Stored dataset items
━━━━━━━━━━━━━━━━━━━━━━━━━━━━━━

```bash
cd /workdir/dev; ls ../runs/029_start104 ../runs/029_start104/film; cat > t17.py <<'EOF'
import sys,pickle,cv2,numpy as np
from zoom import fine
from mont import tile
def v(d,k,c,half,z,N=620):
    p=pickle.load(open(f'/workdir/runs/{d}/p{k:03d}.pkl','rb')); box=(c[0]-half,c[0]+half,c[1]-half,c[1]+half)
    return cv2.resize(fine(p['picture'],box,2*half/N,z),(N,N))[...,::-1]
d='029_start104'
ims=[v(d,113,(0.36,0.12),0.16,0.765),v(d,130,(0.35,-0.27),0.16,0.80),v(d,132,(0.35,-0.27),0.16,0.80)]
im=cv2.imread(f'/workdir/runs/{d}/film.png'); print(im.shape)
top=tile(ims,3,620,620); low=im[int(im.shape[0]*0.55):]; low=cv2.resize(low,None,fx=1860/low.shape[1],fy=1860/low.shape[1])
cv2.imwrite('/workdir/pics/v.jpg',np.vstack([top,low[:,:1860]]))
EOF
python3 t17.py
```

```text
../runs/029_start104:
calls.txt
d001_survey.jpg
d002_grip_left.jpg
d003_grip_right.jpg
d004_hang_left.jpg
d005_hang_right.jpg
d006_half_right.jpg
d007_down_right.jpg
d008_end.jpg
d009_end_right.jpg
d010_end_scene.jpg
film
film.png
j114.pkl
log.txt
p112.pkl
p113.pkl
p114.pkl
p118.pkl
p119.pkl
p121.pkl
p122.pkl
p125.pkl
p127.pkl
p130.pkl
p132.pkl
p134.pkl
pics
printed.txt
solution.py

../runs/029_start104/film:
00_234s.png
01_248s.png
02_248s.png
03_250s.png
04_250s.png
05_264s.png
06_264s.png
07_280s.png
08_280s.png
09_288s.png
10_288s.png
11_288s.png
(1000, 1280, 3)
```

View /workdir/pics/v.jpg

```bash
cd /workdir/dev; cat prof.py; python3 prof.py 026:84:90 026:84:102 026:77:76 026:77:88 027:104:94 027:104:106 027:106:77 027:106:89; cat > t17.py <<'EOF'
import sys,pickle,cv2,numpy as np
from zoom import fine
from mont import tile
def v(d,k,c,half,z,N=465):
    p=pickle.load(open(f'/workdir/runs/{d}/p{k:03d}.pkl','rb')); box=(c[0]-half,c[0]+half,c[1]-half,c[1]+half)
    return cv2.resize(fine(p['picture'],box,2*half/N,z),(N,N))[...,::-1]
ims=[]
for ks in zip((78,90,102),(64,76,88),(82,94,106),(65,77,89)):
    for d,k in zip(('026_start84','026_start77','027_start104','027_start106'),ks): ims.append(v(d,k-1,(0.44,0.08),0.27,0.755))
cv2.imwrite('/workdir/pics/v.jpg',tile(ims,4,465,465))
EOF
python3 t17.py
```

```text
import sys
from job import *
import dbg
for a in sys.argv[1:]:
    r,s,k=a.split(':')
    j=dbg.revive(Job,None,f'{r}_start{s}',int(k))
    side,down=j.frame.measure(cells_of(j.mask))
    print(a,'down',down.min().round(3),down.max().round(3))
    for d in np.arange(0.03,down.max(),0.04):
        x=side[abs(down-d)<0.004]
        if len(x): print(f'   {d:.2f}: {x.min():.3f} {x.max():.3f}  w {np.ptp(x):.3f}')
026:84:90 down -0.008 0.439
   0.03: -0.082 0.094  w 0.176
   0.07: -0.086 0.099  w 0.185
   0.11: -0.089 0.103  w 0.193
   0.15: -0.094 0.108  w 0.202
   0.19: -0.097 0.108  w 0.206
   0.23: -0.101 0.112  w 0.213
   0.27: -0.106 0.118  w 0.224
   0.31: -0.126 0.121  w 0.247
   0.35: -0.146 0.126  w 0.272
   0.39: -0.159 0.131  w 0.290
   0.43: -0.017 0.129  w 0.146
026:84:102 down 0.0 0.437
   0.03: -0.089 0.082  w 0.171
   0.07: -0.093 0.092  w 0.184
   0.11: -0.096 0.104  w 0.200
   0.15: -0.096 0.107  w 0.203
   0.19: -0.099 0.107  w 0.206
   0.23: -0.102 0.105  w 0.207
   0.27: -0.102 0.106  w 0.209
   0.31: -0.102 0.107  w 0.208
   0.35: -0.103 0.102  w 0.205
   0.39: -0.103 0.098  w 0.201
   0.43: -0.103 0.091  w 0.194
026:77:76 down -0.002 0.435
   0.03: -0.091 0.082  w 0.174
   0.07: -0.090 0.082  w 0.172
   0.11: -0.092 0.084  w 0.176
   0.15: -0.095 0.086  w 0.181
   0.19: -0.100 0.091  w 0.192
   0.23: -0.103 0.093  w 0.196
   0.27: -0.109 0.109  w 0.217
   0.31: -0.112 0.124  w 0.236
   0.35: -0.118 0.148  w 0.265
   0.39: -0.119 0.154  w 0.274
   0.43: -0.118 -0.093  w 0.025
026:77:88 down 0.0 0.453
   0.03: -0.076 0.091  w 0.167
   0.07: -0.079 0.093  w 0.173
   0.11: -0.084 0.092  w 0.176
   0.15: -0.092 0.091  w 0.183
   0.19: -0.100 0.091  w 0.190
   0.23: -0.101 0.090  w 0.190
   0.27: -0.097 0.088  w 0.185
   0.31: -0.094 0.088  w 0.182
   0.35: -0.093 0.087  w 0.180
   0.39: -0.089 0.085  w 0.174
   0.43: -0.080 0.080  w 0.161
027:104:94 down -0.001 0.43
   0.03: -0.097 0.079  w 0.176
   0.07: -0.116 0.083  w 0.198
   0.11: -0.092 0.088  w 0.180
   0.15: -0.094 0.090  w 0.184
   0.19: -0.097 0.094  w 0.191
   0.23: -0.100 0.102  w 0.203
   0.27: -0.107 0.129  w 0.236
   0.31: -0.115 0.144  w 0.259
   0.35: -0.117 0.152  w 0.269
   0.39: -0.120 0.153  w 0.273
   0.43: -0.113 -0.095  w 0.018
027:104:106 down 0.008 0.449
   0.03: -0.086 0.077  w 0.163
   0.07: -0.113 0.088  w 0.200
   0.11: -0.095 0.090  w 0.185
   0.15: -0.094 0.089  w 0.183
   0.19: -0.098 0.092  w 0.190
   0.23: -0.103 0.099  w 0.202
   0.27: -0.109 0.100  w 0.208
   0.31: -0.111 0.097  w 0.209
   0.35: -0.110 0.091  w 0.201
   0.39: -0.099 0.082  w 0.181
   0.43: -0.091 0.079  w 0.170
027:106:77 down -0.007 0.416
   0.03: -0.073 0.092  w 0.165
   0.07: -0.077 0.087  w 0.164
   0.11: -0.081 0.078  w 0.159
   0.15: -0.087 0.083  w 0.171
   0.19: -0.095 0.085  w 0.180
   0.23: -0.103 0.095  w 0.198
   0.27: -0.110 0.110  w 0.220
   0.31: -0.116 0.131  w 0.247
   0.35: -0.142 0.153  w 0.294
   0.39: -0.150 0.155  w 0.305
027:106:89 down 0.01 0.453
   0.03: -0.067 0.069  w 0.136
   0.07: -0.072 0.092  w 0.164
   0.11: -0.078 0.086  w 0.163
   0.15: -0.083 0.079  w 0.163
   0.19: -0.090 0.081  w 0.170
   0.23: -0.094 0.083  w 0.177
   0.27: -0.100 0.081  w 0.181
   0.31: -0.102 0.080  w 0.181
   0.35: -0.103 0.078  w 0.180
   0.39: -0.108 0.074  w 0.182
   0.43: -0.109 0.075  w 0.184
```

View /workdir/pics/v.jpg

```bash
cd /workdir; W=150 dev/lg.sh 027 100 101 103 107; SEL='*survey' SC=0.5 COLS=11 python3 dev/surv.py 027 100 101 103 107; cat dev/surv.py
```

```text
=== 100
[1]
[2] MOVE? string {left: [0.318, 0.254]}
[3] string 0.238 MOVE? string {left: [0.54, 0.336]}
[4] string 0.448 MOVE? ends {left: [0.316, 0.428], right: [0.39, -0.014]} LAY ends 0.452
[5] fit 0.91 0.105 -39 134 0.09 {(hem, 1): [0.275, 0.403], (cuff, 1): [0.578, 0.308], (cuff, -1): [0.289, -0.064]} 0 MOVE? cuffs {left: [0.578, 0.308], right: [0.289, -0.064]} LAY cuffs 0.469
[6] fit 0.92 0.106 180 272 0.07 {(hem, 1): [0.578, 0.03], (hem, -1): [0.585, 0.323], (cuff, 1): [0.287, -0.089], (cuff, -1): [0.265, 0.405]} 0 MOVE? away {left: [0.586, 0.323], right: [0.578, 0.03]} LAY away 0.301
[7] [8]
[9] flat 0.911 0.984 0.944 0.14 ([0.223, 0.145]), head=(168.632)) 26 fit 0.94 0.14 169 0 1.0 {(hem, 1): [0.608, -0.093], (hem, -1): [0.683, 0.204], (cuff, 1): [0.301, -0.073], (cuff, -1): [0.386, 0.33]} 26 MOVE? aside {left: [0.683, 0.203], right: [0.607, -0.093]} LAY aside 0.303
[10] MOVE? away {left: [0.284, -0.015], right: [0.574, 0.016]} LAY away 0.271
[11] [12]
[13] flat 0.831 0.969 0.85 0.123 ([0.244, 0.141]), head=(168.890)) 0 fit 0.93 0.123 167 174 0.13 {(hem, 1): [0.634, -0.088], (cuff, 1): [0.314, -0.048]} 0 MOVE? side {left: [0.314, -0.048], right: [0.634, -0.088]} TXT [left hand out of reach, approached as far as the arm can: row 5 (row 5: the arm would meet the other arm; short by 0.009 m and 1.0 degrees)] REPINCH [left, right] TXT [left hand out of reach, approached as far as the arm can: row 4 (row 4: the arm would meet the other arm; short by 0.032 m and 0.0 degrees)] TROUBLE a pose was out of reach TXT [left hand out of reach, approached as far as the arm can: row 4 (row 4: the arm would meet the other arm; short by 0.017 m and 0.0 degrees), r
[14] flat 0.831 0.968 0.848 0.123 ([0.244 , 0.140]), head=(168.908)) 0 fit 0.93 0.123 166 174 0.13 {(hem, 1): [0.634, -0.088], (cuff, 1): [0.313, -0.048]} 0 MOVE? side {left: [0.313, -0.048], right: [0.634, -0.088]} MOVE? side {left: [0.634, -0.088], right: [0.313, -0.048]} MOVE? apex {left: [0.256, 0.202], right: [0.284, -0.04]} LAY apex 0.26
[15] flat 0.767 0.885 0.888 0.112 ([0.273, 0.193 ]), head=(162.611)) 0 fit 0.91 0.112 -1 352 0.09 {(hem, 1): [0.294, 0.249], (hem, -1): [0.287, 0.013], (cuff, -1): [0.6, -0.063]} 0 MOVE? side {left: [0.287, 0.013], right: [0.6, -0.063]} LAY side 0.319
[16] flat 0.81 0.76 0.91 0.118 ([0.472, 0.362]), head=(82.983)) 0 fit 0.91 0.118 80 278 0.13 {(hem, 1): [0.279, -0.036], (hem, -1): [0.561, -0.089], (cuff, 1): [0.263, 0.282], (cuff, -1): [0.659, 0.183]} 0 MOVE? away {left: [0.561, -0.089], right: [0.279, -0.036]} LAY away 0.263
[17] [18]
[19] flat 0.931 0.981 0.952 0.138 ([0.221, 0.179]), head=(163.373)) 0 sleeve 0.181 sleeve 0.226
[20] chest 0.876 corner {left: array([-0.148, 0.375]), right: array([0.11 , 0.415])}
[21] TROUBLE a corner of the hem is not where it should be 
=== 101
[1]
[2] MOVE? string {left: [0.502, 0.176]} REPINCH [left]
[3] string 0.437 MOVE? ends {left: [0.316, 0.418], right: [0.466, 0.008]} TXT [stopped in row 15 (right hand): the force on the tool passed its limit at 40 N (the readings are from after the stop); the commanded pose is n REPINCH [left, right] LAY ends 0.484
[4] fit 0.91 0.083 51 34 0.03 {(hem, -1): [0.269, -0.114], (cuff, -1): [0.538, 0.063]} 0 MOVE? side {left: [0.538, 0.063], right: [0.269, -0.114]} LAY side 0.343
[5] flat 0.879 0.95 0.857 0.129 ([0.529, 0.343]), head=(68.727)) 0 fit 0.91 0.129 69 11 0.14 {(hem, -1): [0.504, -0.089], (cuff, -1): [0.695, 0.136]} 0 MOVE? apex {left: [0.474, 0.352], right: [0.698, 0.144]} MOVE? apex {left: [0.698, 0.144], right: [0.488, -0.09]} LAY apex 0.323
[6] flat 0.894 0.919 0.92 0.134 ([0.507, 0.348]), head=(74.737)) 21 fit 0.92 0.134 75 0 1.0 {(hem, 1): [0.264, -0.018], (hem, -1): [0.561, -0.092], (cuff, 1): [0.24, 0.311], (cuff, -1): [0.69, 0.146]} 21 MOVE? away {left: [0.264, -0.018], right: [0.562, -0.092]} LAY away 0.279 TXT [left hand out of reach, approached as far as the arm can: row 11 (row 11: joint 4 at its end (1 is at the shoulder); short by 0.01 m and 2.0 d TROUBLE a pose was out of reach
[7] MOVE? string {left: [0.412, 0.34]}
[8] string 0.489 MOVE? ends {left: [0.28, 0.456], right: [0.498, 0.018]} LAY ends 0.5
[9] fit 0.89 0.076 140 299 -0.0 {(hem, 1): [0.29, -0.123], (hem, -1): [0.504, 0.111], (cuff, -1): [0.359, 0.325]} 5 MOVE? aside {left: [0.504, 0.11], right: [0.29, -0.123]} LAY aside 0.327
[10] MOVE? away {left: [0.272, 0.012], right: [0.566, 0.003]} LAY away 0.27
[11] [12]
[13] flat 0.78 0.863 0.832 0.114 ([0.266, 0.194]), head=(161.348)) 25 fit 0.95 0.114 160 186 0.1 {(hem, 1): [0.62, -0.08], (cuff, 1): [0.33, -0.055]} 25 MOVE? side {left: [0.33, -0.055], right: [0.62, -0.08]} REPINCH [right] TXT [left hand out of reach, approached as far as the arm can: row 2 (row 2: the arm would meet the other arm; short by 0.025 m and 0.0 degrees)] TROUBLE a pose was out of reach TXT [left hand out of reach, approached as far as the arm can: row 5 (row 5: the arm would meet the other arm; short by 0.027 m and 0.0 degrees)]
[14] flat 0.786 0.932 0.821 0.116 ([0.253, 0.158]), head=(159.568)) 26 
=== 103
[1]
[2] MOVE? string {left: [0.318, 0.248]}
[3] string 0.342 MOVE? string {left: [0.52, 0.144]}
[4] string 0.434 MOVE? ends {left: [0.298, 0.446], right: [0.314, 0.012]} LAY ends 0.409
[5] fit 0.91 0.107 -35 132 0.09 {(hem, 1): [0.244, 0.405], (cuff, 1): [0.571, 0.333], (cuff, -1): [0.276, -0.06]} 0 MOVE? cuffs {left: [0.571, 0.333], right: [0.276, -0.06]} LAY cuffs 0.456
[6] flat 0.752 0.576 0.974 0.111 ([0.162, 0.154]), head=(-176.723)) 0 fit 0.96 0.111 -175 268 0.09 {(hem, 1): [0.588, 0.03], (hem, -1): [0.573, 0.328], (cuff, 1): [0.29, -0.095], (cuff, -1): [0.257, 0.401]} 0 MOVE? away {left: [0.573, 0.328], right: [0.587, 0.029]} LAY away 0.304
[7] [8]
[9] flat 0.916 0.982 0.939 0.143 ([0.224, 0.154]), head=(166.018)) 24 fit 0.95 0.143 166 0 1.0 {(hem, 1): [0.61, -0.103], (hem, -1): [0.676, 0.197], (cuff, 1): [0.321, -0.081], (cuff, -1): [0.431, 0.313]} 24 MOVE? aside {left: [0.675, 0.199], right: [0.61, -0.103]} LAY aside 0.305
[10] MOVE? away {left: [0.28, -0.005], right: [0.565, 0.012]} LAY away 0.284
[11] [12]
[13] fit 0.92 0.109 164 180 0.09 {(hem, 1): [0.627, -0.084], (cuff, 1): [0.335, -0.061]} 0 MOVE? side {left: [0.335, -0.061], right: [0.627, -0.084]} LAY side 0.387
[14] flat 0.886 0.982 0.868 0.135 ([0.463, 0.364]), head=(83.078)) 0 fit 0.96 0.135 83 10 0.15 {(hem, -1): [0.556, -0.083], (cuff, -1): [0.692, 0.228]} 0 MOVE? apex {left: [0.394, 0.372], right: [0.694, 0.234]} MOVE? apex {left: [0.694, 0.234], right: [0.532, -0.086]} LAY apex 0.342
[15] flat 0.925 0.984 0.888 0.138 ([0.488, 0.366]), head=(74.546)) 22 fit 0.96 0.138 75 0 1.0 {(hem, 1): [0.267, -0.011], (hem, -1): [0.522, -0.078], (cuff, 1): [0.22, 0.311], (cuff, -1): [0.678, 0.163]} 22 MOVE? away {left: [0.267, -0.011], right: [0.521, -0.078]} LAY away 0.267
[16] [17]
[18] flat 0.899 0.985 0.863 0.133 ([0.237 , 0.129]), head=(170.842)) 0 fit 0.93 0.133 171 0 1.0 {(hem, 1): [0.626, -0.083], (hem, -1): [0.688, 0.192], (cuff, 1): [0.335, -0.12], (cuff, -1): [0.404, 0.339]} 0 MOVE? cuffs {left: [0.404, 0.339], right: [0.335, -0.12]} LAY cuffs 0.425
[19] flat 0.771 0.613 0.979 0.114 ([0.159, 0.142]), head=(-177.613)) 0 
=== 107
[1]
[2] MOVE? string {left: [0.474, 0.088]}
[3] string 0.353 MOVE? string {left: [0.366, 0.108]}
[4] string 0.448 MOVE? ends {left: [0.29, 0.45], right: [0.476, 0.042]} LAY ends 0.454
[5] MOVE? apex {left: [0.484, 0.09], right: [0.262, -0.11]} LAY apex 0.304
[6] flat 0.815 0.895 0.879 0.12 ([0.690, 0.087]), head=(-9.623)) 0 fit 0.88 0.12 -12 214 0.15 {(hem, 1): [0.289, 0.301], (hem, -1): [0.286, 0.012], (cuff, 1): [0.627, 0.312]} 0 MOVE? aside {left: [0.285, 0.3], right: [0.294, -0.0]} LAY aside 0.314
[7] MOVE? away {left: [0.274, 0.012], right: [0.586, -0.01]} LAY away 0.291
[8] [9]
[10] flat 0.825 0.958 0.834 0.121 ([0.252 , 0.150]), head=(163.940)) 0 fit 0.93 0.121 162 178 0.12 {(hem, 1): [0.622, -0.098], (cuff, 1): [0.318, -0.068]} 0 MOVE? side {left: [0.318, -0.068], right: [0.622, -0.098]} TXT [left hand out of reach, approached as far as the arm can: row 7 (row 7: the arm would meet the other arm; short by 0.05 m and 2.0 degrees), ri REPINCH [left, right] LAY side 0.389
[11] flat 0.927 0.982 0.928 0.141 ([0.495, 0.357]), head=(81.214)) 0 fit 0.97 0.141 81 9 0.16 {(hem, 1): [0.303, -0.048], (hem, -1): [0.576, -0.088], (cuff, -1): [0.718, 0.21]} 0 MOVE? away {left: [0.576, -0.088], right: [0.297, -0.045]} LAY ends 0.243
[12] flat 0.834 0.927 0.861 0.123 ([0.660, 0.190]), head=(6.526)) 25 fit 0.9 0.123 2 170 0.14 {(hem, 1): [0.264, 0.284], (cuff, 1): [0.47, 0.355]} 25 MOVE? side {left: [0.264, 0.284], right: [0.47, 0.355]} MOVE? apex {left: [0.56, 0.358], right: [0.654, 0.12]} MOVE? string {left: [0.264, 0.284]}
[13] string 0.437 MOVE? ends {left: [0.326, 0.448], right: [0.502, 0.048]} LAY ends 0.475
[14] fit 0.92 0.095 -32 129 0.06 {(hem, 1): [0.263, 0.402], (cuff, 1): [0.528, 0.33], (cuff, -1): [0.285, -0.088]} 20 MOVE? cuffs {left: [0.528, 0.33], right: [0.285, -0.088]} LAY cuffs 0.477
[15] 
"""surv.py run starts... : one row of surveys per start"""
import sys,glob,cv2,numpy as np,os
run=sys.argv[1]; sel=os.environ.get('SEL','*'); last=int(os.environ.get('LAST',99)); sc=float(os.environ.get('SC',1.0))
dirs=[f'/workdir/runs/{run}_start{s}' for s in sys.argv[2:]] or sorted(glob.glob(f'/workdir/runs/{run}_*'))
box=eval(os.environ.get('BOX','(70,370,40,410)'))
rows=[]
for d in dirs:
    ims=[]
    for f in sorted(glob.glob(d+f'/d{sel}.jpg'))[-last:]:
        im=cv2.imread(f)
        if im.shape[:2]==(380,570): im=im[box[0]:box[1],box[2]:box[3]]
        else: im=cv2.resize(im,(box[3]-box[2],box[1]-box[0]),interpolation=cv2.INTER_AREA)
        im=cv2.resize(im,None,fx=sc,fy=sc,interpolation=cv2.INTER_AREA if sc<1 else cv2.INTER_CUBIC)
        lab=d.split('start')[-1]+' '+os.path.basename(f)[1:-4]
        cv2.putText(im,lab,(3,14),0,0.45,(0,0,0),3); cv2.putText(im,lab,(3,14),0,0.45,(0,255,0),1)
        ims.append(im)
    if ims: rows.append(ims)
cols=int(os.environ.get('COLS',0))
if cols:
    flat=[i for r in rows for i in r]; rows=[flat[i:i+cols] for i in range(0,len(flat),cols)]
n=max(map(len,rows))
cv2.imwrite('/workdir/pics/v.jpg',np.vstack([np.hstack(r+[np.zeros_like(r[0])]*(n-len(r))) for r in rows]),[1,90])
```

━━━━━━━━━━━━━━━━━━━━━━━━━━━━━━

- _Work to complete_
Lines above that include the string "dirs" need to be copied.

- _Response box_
dirs=[f'/workdir/runs/{run}_start{s}' for s in sys.argv[2:]] or sorted(glob.glob(f'/workdir/runs/{run}_*'))
for d in dirs:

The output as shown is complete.